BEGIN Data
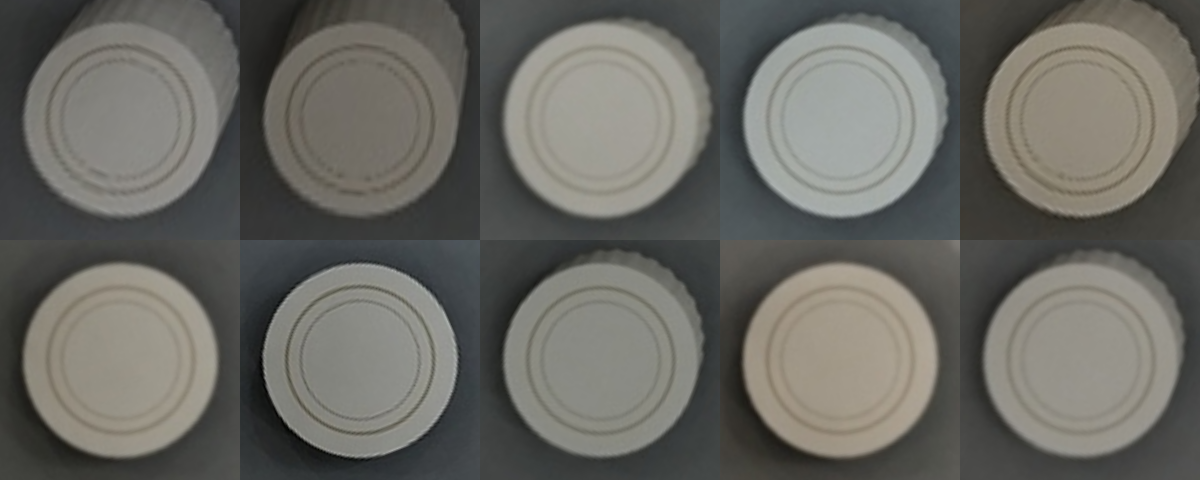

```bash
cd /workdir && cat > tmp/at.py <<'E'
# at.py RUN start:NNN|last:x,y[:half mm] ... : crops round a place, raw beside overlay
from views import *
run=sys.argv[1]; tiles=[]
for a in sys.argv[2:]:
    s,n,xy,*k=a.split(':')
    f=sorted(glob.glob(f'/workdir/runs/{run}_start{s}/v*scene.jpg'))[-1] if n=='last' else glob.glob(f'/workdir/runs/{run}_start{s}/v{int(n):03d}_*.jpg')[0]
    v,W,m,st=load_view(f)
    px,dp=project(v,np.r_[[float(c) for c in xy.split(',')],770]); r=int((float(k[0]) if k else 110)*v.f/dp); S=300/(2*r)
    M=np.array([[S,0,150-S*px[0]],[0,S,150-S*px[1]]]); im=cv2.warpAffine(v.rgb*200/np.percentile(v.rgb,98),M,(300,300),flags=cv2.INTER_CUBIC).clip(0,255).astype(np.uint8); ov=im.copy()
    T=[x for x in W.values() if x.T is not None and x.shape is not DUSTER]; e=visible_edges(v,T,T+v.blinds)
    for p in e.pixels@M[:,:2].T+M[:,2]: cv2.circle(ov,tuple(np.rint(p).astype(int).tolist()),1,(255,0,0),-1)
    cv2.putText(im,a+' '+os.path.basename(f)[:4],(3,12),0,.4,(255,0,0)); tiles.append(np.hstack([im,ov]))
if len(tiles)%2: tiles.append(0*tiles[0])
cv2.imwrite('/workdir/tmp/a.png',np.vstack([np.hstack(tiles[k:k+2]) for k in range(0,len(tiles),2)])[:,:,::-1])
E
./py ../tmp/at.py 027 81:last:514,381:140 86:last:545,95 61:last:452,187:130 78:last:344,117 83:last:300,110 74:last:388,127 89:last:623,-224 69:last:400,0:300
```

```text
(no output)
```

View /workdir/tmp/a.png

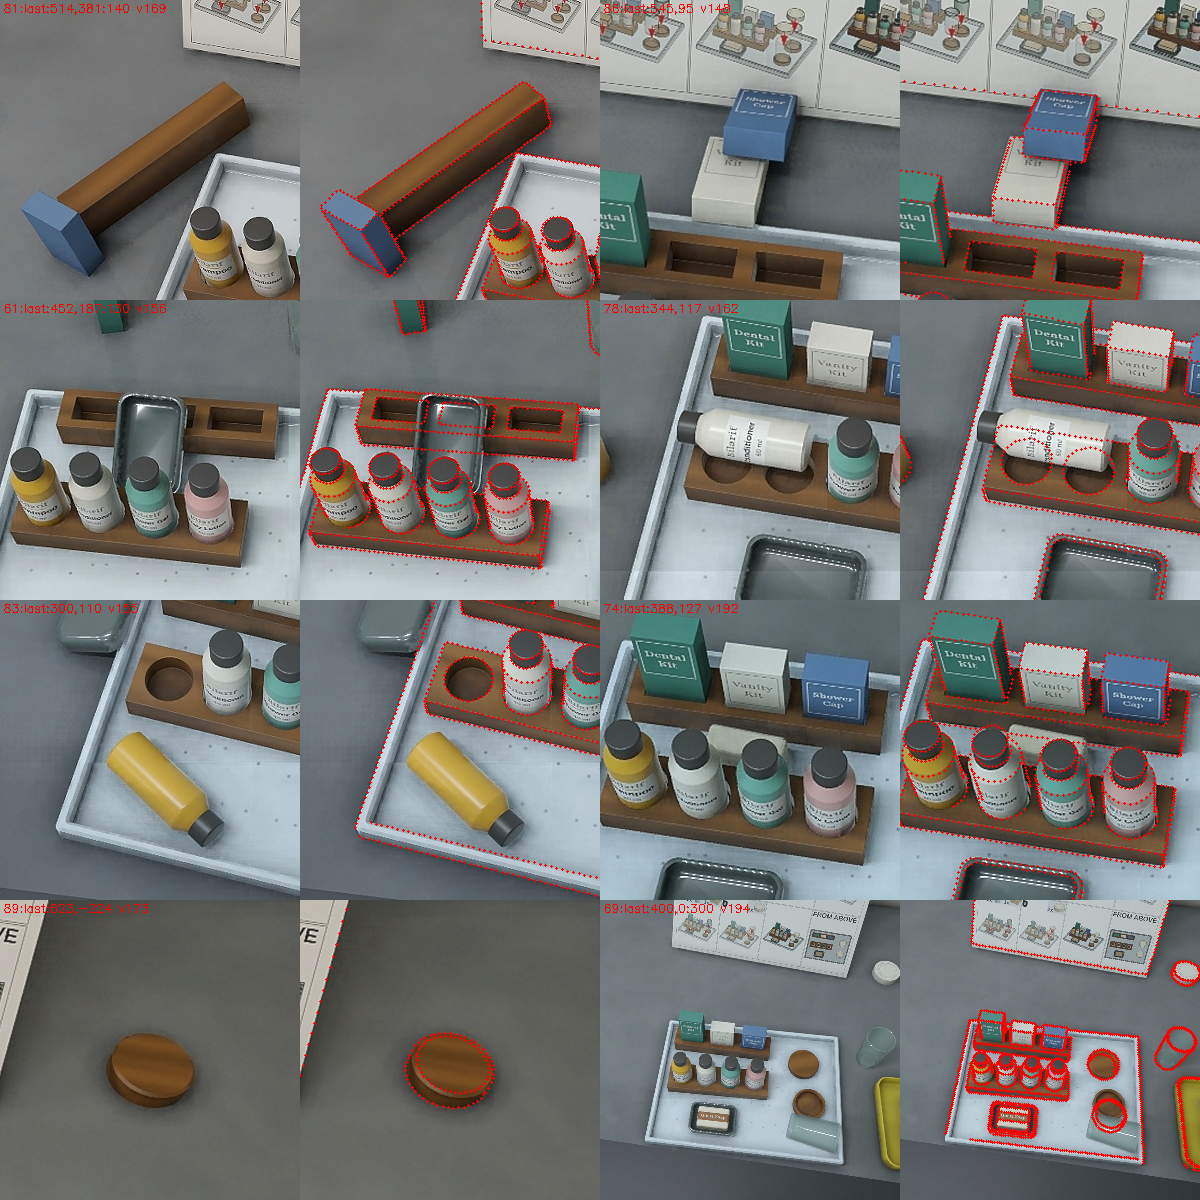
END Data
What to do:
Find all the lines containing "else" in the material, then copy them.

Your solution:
    f=sorted(glob.glob(f'/workdir/runs/{run}_start{s}/v*scene.jpg'))[-1] if n=='last' else glob.glob(f'/workdir/runs/{run}_start{s}/v{int(n):03d}_*.jpg')[0]
    px,dp=project(v,np.r_[[float(c) for c in xy.split(',')],770]); r=int((float(k[0]) if k else 110)*v.f/dp); S=300/(2*r)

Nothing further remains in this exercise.